We know that we are children of God, and that the whole world is under the control of the evil one. We know also that the Son of God has come and has given us understanding, so that we may know him who is true. And we are in him who is true by being in his Son Jesus Christ. He is the true God and eternal life.

1 John 5:19-20

Passages in the Bible like this one are why I tend to say, “God is in charge” and not “God is in control.” I do believe in the sovereignty of God and that, ultimately, He is in charge. But saying that God is in “control” of everything starts to attribute all the evil in the world to God. John makes clear here in 1 John 5 that “the whole world is under the control of the evil one.” The enemy has his evil tentacles in everything.

This truth is why I don’t understand when people equate “born this way” with “it must be God’s will.” If sin has infected all of creation (Romans 8:20-21) and if the enemy has his evil tentacles in everything, why would we assume that things can’t go wrong in the womb?

Lots of things go wrong in the womb, and we shouldn’t attribute them to God. Miscarriages happen, still births happen, kids are born with cancer and other life-threatening diseases. None of this is God. This is result of the fallenness of creation and the work of the evil one who loves to steal, kill and destroy (John 10:10).

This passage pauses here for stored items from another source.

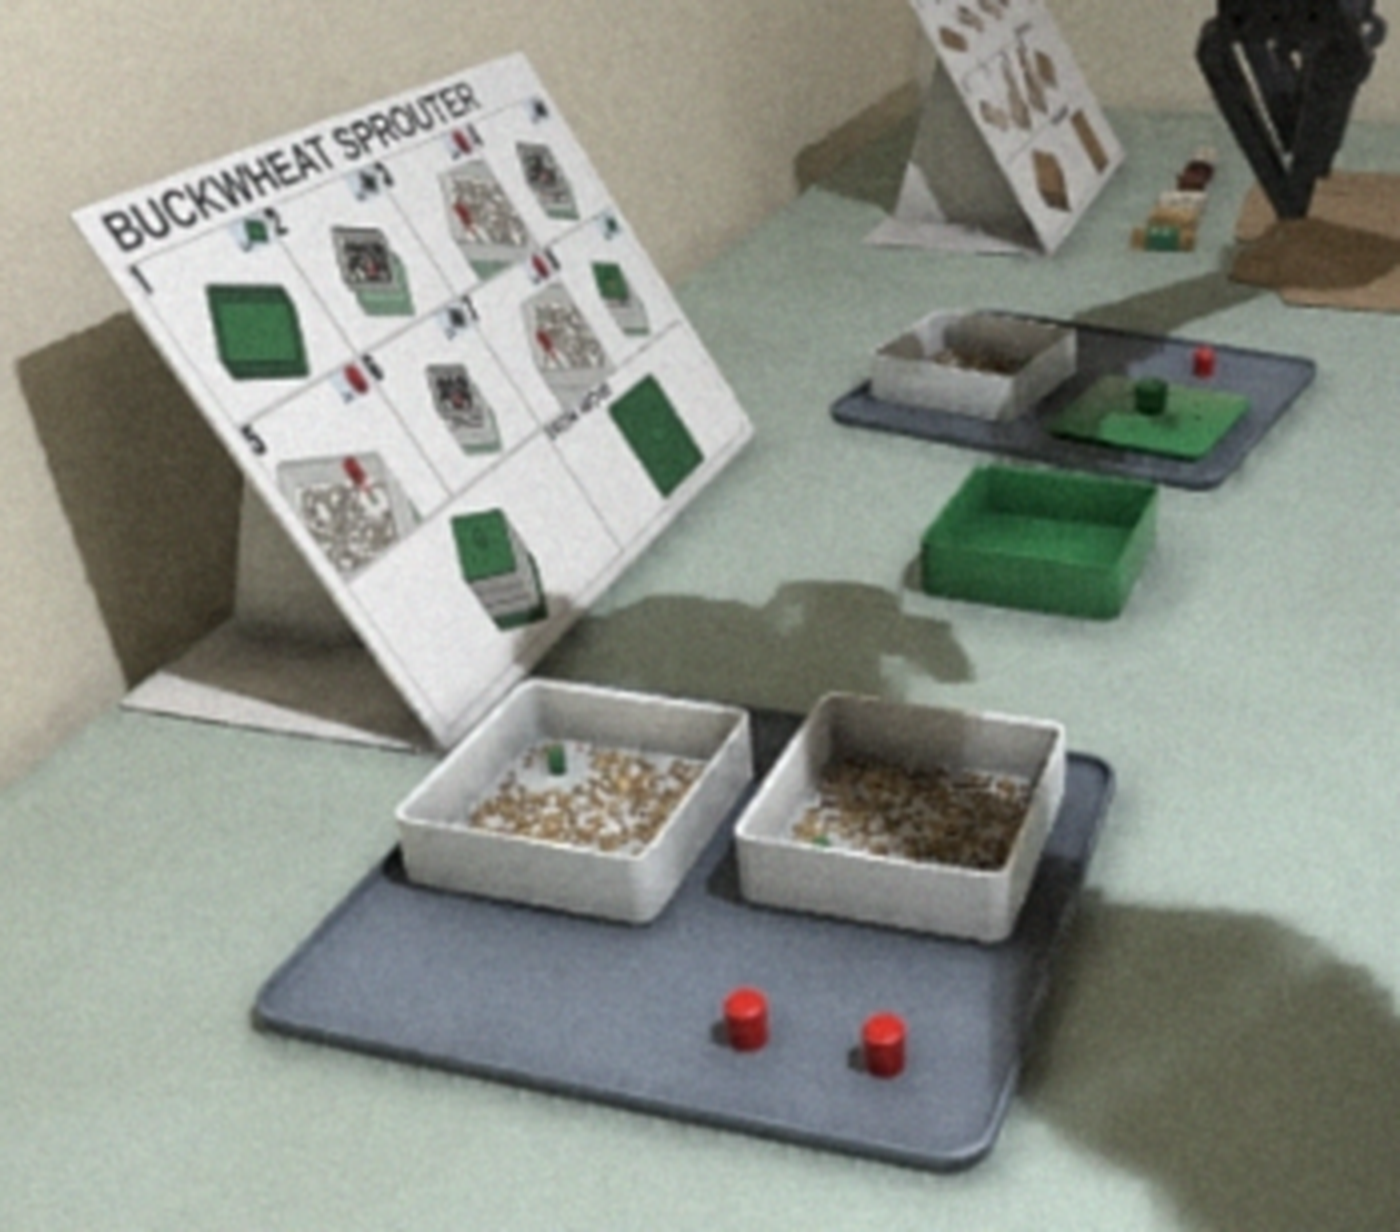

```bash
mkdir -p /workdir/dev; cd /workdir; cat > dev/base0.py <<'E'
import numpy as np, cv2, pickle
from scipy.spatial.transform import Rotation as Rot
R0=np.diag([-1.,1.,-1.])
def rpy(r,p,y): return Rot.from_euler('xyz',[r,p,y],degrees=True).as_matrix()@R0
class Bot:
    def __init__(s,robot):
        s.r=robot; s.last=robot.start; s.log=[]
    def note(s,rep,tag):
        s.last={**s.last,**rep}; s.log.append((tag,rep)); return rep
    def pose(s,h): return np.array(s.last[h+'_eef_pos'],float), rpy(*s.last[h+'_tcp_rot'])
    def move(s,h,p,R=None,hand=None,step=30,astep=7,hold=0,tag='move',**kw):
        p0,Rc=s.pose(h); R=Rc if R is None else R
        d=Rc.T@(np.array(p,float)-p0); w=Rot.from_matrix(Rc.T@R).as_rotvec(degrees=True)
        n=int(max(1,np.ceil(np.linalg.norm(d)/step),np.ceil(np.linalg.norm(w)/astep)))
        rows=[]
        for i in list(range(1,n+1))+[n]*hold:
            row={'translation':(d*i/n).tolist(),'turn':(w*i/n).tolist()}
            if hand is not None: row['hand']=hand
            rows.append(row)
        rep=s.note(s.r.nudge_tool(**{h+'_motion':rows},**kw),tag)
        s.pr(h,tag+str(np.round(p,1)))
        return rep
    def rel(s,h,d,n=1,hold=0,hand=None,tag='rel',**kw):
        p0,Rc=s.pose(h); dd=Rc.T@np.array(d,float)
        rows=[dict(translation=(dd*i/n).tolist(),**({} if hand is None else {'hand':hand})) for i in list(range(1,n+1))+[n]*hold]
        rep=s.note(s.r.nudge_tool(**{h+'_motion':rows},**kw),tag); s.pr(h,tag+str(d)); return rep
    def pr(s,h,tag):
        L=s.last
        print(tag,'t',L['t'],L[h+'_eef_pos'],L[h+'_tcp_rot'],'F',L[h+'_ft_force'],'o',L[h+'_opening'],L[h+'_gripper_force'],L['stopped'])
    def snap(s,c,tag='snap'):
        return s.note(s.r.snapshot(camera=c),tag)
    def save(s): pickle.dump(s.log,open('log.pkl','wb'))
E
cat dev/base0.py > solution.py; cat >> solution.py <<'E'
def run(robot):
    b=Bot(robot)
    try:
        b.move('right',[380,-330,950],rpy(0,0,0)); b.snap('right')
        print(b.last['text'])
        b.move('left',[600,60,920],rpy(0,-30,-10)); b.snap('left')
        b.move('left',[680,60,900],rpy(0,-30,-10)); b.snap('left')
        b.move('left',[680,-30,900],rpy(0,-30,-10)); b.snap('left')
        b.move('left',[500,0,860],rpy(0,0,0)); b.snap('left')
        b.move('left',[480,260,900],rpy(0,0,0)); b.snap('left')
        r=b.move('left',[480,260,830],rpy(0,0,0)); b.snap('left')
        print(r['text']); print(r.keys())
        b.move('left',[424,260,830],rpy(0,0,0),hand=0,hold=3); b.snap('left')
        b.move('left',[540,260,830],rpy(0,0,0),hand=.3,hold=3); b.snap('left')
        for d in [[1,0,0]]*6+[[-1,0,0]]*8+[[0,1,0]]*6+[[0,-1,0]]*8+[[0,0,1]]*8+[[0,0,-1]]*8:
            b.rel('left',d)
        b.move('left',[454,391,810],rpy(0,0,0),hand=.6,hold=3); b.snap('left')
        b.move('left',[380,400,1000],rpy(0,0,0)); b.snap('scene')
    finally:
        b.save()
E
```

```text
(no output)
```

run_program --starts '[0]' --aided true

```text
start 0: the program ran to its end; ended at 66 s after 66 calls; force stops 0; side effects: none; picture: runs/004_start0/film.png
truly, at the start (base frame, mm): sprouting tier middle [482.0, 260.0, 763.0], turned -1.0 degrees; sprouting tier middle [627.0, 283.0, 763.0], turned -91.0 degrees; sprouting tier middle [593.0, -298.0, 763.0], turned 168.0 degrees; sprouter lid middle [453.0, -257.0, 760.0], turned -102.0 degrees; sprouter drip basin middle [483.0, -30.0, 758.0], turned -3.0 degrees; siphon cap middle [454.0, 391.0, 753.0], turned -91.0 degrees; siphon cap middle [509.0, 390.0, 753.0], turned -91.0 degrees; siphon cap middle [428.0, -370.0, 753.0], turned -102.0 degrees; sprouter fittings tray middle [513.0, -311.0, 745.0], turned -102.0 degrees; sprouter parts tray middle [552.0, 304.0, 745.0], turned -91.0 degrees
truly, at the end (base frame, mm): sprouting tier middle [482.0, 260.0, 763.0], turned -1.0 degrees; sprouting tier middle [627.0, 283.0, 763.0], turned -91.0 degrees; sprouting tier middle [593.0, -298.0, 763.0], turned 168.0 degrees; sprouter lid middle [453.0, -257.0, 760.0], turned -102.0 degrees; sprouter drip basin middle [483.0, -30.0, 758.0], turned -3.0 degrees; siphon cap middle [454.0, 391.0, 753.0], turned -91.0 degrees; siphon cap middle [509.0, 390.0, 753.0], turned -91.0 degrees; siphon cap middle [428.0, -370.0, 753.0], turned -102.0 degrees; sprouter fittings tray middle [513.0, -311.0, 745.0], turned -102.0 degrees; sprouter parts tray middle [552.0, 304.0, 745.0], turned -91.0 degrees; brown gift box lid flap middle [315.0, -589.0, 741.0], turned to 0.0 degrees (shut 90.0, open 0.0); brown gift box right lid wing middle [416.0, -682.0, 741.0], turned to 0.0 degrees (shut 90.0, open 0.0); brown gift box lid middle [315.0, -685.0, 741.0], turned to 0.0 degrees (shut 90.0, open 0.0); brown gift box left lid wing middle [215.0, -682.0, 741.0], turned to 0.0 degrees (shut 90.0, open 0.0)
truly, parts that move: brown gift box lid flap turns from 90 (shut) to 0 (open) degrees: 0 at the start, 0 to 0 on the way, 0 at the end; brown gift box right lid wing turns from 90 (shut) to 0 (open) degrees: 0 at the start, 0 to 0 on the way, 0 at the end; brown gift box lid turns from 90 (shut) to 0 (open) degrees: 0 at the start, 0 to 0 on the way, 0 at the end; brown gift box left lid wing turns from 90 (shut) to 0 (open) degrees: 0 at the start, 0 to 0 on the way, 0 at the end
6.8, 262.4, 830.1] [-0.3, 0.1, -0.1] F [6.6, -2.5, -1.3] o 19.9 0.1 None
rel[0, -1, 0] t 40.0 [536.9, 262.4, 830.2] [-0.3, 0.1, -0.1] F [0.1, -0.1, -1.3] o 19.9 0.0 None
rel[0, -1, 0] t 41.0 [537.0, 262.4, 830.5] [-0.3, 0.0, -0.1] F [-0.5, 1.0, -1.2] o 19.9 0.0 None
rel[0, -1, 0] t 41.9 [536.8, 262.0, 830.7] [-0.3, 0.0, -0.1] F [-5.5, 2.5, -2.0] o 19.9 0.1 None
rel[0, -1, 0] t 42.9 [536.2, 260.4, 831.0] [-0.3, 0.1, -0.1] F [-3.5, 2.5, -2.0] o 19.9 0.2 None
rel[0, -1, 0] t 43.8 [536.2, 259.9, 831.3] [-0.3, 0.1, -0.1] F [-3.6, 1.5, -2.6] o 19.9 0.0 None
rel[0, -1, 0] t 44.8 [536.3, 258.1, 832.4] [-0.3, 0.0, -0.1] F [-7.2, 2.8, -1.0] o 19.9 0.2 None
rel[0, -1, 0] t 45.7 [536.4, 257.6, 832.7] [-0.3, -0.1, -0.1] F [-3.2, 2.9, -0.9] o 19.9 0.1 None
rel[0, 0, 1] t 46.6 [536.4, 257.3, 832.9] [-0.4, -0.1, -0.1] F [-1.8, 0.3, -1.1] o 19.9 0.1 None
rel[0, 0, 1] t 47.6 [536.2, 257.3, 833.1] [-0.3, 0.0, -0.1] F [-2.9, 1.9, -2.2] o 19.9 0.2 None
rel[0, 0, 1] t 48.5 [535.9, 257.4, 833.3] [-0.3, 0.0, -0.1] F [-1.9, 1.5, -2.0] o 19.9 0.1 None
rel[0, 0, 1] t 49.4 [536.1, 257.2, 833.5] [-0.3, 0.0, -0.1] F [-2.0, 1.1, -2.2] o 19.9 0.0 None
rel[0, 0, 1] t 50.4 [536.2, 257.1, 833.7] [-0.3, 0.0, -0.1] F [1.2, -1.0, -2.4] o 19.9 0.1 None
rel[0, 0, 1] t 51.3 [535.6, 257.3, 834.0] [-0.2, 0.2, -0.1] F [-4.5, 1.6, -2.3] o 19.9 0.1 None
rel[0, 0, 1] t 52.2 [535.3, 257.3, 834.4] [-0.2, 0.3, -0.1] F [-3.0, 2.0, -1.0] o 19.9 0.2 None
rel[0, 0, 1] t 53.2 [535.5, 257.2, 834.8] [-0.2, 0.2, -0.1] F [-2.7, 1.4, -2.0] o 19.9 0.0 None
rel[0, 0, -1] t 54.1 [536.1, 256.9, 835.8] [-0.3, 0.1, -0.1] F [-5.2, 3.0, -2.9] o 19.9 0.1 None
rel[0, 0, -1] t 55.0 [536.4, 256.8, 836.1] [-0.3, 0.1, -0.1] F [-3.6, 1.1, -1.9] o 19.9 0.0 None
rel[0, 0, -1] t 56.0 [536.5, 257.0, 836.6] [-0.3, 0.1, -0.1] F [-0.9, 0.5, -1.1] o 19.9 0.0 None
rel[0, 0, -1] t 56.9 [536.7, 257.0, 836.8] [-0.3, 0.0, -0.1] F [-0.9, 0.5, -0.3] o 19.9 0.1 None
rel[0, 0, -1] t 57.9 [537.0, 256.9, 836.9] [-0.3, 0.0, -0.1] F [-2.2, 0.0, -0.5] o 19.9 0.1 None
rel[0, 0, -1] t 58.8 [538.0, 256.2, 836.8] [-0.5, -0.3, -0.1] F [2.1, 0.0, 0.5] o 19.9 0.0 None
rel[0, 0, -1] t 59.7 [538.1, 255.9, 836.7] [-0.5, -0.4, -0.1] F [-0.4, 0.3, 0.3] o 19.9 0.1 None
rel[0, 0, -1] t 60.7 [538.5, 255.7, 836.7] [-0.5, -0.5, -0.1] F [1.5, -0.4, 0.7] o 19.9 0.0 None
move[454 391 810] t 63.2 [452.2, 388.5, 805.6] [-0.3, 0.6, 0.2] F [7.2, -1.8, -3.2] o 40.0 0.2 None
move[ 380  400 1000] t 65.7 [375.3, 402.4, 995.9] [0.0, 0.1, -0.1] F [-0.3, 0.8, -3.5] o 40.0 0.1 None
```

We have to separate, “I was born this way,” from, “God intended this for my life.” We were born into a war against an enemy that doesn’t fight fair (Ephesians 6:10-18). And the womb is not some kind of safe “home base” that is precluded from warfare. Am I saying that things happen in this world that God doesn’t want to happen? Absolutely!

How can I say that?

1 Timothy 2:4 says that God our Savior, “wants all people to be saved and to come to a knowledge of the truth.” This is what God wants. This is His will. And yet, many people don’t come to a knowledge of the truth. Many people aren’t saved. What God wants to happen doesn’t happen. Our sin and the schemes of the enemy resist God’s will. God’s word is sent out but the enemy and the condition of our hearts affect whether that word gets planted and bears fruit. Jesus taught us this through the Parable of the Sower (Matthew 13:1-23).

Because of the freedom that God has given humanity, He allowed us not to be robots. We have the ability, because of that freedom, to enter into an authentic love relationship with God. But that also means it is possible to resist what God wants. We have misused this good gift of freedom, and it has led to all manner of evil.

All of creation was given this kind of freedom. The natural world has a similar freedom that we were created to have. And because we who were supposed to rule over creation (Genesis 1:28) gave away our authority to the enemy (Genesis 3), the freedom that was given to the natural world has also run amuck (Genesis 3:17-18).

Christians have become way too passive because of a poor understanding of God’s sovereignty in the world. We’ve accepted far too much as “God’s will,” and as a result have both blamed God for evil and embraced that which was not God’s intention as “God’s design.”

This sort of passive spiritual shrug-of-the-shoulders combined with statements full of resignation (like “It is what it is”) reveal how subdued and domesticated the Church has become. This milieu of resignation has left the Church even more vulnerable to attack from our enemy. The more we embrace the enemy’s work as if it is the Lord’s work, the more weak we become.